This chapter describes:
CFX includes several radiation modeling options: The Rosseland model (or Diffusion Approximation model), the P-1 model (also known as the Gibb’s model or Spherical Harmonics model), the Discrete Transfer model and the Monte Carlo model.
Many fluid flows of practical interest occur in situations where the fluid and/or the enclosing boundaries are hot. In such situations, the effect of radiant heat transfer may become important. A typical environment where radiation plays a significant role is a furnace or other such combustion chamber.
Two limits can be identified in the way that radiation interacts with a fluid or solid medium. One extreme is the situation where the medium is transparent to radiation at wavelengths in which the majority of the heat transfer occurs. In this case, the radiation only affects the medium by heating or cooling the surfaces of the domain, with no radiant energy transfer directly to the medium. Only the Monte Carlo model should be used for this limiting case. The Discrete Transfer model has also been used in this limit, but with limited success.

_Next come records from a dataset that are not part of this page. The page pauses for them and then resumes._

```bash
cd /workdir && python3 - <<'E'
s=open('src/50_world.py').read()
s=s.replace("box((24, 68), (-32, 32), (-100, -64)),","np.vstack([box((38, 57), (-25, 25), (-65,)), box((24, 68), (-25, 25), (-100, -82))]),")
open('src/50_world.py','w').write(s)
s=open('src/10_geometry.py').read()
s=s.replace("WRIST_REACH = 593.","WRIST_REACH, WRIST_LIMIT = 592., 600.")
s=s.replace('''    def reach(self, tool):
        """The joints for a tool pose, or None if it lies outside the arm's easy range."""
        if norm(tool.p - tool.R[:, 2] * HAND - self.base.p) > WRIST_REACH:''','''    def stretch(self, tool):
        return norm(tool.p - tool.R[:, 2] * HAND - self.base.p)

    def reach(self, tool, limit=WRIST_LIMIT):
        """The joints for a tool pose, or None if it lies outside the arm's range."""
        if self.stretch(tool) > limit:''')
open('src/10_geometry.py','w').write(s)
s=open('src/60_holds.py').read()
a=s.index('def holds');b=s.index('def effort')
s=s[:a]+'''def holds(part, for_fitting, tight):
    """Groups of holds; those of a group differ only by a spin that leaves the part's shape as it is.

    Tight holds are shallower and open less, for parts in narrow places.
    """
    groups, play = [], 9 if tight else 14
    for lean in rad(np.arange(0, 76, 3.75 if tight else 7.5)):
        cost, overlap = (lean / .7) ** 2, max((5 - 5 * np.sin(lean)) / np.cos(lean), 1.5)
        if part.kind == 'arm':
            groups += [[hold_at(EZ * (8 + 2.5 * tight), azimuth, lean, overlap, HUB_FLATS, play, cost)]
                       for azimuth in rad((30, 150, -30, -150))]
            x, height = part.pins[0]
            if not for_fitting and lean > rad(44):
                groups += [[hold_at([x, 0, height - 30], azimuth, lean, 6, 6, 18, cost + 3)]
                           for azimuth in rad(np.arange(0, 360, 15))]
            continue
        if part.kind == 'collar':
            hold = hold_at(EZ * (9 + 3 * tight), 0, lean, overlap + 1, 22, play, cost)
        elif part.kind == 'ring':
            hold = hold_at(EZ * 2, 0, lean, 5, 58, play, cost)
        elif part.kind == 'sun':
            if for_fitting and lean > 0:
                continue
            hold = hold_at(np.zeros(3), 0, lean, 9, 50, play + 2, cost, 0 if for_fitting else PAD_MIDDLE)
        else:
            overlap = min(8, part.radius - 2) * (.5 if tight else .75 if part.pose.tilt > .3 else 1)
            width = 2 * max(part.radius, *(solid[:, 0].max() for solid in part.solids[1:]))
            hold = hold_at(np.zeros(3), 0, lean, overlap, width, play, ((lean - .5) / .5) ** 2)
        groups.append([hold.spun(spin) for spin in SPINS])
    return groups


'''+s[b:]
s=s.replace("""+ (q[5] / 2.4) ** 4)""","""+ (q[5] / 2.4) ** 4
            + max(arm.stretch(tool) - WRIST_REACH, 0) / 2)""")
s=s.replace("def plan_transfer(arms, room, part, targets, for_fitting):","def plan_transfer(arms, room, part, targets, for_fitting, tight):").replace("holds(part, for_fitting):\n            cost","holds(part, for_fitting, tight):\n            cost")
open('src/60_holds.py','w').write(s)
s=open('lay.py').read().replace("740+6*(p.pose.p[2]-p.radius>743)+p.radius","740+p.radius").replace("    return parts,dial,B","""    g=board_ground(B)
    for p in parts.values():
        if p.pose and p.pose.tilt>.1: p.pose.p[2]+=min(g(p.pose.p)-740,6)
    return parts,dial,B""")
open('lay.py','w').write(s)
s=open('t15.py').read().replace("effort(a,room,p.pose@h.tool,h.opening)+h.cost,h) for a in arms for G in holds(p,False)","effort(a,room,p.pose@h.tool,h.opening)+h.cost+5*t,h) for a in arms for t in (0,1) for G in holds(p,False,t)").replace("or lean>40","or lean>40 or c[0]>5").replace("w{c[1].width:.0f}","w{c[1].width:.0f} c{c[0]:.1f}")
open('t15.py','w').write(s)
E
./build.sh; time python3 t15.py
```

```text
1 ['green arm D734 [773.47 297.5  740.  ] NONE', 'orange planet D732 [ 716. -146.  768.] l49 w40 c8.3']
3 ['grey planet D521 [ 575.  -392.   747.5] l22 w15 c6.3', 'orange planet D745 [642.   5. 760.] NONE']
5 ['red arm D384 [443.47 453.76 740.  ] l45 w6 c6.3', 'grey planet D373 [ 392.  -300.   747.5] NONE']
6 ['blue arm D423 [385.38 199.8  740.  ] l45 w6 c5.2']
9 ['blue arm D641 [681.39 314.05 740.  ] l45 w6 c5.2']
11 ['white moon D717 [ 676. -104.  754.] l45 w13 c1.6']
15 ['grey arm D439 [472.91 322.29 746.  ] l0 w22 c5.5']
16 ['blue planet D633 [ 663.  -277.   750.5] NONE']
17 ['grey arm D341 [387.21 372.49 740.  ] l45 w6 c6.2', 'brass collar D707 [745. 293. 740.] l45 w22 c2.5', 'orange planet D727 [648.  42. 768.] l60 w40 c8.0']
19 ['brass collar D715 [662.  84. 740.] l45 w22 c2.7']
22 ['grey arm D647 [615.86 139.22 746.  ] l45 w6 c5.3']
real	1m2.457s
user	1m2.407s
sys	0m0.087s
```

The opposite extreme is the situation in which the medium is optically dense, and radiation interacts with the medium throughout the interior of the domain, as well as at surfaces. If the medium is optically dense, radiant energy is either scattered, or absorbed and re-emitted in all directions with a small length scale compared to the size of the domain. This situation is known as the "diffusion limit," because radiant intensity is independent of direction. (Note that there is no assumption that the radiation is "diffuse," in the sense of "rarefied.") In this limit, the Rosseland and P1 models are an attractive alternative to the Discrete Transfer and Monte Carlo models because of their simplicity.
For general cases, ranging from optically thin (transparent) to optically thick (diffusion) regions, like combustion, the Discrete Transfer and the Monte Carlo models more accurately represent the solution of the radiative transfer equation.
The Thermal Radiation Model can be selected from the Fluids/Solids Models form on the
Domains tab whenever a heat transfer model has been set to Thermal Energy or Total Energy.
The default for the Thermal Radiation Model is None.
Once a thermal radiation model has been selected, two additional submodels must also be chosen: the spectral model and the scattering model. For details, see Spectral Model and Scattering Model.
The radiation modeling options in CFX enable you to:
Set up a gray/non-gray media enclosed by opaque diffuse surfaces, except at openings (inlets, outlets and openings), which are considered fully transparent. Symmetry planes and periodic boundaries are treated as specular surfaces when using the Discrete Transfer or Monte Carlo models.
Select any of the thermal radiation models in any fluid or porous domains[1]. For solid domains, only the Monte Carlo option is available.
Set up spectral dependent radiation quantities (material properties, radiation sources, directions, surface properties) via CEL expressions by using any of the available spectral variables: frequency, wavelength in vacuum, or wavenumber in vacuum.
Setting of boundary conditions at walls, domain interfaces, and open boundaries: inlets, outlets and openings.
[1] As long as radiation does not travel through the solid separating two fluid domains, you may have different radiation models on each side of the solid.